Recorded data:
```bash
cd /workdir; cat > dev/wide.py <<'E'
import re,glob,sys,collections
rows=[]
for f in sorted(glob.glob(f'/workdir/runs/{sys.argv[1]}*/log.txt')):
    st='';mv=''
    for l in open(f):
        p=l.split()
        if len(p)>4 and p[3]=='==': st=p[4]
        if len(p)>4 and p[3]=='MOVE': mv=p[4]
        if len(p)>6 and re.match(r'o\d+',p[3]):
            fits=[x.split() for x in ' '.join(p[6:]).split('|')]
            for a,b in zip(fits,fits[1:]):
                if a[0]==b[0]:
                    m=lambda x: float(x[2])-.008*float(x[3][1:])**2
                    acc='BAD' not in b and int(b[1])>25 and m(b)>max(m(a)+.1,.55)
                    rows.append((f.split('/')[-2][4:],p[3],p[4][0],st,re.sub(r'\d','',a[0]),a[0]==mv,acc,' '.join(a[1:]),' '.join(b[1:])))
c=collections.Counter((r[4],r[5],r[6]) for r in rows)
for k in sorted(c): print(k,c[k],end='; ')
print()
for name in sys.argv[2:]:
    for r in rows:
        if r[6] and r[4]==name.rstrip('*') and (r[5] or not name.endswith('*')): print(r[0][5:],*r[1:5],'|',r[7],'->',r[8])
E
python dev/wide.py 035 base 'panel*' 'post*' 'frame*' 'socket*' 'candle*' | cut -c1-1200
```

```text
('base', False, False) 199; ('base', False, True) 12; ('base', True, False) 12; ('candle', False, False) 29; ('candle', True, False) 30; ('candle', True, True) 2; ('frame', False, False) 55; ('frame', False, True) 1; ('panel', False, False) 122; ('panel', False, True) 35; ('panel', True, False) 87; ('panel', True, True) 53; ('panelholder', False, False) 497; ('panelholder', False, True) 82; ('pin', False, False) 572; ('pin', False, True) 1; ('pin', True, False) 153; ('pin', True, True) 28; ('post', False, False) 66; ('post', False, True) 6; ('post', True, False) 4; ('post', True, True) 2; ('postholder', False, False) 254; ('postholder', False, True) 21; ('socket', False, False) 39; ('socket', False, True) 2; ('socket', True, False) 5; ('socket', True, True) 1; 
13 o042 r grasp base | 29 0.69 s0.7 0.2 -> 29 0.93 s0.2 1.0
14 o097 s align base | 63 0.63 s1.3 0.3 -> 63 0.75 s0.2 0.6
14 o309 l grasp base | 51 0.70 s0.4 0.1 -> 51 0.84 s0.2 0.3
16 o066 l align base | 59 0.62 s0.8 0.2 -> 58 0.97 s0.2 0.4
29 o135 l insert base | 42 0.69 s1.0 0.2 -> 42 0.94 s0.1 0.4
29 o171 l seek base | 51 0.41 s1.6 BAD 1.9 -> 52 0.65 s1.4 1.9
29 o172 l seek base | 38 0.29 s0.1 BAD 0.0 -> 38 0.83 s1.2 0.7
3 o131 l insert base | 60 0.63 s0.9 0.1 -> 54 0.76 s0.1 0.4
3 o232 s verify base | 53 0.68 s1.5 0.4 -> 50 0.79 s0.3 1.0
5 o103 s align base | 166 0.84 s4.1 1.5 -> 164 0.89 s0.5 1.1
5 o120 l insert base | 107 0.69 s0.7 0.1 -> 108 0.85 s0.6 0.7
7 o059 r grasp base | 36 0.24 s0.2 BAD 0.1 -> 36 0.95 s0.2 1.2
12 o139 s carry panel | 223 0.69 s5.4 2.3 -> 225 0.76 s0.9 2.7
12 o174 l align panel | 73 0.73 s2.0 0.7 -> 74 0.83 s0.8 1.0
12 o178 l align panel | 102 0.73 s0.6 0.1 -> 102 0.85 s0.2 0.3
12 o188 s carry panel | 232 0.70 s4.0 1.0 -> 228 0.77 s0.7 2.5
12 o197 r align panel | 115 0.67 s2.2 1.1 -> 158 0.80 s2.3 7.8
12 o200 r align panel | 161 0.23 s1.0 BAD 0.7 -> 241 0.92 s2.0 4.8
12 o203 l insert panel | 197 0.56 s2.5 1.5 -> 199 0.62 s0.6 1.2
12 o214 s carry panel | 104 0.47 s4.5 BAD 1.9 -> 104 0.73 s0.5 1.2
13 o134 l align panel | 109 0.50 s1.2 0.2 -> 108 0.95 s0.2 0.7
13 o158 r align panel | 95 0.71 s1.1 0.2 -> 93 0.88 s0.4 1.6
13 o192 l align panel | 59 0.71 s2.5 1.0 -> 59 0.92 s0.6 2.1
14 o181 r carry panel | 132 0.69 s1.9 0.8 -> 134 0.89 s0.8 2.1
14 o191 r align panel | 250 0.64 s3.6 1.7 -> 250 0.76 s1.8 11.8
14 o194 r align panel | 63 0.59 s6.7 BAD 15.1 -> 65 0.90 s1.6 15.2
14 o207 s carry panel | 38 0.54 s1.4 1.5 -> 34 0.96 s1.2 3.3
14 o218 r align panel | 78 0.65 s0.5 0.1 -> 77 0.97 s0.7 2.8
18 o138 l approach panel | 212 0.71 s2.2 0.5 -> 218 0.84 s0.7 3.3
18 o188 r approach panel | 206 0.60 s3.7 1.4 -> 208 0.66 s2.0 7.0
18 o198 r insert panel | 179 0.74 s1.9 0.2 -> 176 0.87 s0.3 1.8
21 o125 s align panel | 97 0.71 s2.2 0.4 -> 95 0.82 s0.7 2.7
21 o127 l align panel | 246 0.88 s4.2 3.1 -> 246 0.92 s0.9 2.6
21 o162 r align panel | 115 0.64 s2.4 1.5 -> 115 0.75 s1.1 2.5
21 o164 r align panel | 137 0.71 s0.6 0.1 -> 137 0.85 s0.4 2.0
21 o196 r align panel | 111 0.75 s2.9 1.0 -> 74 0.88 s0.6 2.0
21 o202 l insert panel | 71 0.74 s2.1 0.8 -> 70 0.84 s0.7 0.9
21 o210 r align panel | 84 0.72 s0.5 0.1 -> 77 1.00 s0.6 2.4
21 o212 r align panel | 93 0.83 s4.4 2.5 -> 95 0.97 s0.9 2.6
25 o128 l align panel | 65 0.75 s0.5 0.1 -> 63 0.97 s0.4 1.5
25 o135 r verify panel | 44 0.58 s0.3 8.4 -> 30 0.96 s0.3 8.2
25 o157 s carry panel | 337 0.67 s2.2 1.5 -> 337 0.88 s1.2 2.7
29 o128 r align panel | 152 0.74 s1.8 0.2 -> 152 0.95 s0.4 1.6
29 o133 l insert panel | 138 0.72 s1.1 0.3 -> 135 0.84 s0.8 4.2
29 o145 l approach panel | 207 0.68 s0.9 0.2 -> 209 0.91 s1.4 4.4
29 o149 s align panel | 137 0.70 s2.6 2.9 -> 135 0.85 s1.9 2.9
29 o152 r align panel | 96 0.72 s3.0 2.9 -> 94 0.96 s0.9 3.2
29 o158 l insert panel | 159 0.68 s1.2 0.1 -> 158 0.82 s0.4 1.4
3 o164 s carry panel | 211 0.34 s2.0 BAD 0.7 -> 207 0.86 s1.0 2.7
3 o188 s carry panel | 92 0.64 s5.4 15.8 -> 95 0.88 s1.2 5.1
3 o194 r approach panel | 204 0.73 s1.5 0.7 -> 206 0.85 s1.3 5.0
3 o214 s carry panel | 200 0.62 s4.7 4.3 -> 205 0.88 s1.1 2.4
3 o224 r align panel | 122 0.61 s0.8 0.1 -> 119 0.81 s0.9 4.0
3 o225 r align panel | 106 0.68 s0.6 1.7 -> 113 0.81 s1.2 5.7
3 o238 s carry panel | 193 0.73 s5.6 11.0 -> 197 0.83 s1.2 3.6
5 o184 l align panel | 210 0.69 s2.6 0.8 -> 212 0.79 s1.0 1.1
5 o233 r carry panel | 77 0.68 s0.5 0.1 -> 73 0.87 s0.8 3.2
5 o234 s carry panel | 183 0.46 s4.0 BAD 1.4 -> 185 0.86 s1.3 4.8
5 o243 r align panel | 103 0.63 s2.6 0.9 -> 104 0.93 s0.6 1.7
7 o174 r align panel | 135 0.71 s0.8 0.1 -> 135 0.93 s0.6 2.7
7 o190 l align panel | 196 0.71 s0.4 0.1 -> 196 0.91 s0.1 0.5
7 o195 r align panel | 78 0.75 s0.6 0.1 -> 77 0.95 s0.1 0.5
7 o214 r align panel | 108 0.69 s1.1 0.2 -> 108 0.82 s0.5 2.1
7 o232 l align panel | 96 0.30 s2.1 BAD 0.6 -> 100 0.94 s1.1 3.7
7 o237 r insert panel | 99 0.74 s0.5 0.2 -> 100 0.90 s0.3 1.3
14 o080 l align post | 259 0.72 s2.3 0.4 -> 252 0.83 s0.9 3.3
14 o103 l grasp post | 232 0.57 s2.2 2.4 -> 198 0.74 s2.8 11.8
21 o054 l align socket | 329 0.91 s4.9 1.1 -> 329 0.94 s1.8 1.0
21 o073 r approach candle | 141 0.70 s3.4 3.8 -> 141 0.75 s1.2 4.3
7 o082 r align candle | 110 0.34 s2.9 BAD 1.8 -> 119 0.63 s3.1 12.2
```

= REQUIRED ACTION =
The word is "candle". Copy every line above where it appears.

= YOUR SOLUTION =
python dev/wide.py 035 base 'panel*' 'post*' 'frame*' 'socket*' 'candle*' | cut -c1-1200
('base', False, False) 199; ('base', False, True) 12; ('base', True, False) 12; ('candle', False, False) 29; ('candle', True, False) 30; ('candle', True, True) 2; ('frame', False, False) 55; ('frame', False, True) 1; ('panel', False, False) 122; ('panel', False, True) 35; ('panel', True, False) 87; ('panel', True, True) 53; ('panelholder', False, False) 497; ('panelholder', False, True) 82; ('pin', False, False) 572; ('pin', False, True) 1; ('pin', True, False) 153; ('pin', True, True) 28; ('post', False, False) 66; ('post', False, True) 6; ('post', True, False) 4; ('post', True, True) 2; ('postholder', False, False) 254; ('postholder', False, True) 21; ('socket', False, False) 39; ('socket', False, True) 2; ('socket', True, False) 5; ('socket', True, True) 1; 
21 o073 r approach candle | 141 0.70 s3.4 3.8 -> 141 0.75 s1.2 4.3
7 o082 r align candle | 110 0.34 s2.9 BAD 1.8 -> 119 0.63 s3.1 12.2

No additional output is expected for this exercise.